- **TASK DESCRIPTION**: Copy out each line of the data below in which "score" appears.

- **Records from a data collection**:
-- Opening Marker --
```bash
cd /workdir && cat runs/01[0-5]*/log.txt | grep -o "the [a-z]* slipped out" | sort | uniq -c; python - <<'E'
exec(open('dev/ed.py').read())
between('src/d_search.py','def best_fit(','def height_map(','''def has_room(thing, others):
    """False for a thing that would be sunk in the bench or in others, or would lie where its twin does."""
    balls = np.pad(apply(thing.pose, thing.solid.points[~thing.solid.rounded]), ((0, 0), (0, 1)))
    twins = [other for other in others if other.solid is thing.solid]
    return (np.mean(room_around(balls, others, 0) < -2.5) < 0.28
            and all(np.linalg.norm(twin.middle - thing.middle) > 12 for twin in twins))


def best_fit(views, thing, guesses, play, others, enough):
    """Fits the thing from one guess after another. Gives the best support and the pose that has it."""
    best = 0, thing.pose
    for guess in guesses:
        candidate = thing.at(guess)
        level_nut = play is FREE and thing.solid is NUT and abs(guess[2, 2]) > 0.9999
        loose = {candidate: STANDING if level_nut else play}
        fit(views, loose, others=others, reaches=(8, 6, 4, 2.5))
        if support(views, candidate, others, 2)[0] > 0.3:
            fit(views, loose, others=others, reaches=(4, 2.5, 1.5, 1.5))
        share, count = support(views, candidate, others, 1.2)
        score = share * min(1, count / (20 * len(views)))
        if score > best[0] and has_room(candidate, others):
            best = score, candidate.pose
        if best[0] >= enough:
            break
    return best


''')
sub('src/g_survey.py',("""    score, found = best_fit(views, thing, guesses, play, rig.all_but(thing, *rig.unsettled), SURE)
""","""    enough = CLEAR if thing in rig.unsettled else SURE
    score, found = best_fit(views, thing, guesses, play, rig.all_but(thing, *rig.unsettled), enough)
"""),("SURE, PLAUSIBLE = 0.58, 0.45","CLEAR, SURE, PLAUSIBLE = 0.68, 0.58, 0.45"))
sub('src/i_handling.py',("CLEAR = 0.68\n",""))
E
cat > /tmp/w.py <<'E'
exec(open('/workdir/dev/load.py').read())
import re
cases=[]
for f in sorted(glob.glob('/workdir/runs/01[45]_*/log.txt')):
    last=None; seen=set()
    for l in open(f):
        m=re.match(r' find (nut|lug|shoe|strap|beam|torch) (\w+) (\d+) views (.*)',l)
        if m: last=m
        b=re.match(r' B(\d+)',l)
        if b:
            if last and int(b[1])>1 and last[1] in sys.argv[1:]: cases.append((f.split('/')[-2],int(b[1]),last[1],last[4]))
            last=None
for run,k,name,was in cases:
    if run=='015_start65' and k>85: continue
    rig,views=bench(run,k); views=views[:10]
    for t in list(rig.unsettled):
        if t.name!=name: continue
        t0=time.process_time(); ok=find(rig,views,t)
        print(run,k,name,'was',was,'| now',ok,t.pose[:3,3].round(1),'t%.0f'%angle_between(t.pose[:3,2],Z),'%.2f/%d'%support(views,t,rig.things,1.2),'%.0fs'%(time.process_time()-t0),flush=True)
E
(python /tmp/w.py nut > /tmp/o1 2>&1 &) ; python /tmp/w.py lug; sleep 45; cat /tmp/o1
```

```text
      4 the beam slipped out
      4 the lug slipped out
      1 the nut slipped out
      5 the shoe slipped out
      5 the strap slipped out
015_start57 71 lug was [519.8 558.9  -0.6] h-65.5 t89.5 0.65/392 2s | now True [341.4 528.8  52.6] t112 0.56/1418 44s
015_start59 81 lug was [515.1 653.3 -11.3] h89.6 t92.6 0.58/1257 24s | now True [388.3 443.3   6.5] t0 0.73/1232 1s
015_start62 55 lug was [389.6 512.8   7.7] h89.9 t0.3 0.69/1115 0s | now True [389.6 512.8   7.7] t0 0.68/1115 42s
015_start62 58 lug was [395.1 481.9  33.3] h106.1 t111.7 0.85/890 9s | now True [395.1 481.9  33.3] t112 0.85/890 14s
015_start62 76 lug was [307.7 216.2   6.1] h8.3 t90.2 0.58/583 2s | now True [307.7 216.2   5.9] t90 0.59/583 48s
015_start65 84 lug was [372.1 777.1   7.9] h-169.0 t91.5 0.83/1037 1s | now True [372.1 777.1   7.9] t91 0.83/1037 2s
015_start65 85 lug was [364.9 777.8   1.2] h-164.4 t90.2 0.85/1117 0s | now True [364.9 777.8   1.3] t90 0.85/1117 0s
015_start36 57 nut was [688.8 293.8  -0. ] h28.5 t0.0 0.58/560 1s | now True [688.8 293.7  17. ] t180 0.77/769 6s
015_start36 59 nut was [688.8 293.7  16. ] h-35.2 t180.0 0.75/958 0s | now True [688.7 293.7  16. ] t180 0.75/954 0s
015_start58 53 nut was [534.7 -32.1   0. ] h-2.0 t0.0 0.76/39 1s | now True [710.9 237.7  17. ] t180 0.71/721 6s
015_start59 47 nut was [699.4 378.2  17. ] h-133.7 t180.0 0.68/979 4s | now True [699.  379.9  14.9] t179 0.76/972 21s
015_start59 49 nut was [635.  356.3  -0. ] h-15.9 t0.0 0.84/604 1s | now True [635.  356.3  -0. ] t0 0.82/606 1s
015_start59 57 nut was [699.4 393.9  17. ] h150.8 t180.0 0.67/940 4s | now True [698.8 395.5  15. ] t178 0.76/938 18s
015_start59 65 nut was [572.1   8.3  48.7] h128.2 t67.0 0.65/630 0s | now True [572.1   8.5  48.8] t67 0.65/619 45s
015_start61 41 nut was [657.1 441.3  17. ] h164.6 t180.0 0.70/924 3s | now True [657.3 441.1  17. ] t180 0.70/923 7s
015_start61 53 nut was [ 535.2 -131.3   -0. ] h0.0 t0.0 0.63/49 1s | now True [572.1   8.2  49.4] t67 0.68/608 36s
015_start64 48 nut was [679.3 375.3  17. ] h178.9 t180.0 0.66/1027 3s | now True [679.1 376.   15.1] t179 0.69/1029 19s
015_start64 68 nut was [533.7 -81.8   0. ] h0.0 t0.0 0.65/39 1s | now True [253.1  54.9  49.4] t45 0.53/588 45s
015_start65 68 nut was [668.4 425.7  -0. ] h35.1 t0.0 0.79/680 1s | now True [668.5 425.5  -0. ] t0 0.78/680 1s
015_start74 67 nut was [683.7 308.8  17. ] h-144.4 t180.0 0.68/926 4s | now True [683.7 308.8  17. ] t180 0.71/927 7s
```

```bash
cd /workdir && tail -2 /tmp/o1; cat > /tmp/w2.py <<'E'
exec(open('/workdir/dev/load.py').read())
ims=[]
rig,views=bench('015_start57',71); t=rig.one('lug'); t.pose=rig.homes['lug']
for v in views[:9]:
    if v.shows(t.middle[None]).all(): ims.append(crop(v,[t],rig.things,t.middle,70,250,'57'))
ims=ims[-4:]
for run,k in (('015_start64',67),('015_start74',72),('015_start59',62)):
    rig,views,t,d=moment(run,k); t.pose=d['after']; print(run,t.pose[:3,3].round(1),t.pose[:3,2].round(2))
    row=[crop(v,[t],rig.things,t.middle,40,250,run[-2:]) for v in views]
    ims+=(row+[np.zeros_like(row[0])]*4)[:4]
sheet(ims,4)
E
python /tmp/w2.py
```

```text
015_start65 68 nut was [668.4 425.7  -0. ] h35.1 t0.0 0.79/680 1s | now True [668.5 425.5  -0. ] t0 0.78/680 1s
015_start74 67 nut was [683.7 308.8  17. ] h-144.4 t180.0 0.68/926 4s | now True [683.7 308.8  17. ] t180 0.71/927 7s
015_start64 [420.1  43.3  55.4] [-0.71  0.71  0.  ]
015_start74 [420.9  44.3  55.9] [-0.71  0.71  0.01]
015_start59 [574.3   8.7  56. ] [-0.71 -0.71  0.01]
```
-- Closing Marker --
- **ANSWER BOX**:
        score = share * min(1, count / (20 * len(views)))
        if score > best[0] and has_room(candidate, others):
            best = score, candidate.pose
sub('src/g_survey.py',("""    score, found = best_fit(views, thing, guesses, play, rig.all_but(thing, *rig.unsettled), SURE)
    score, found = best_fit(views, thing, guesses, play, rig.all_but(thing, *rig.unsettled), enough)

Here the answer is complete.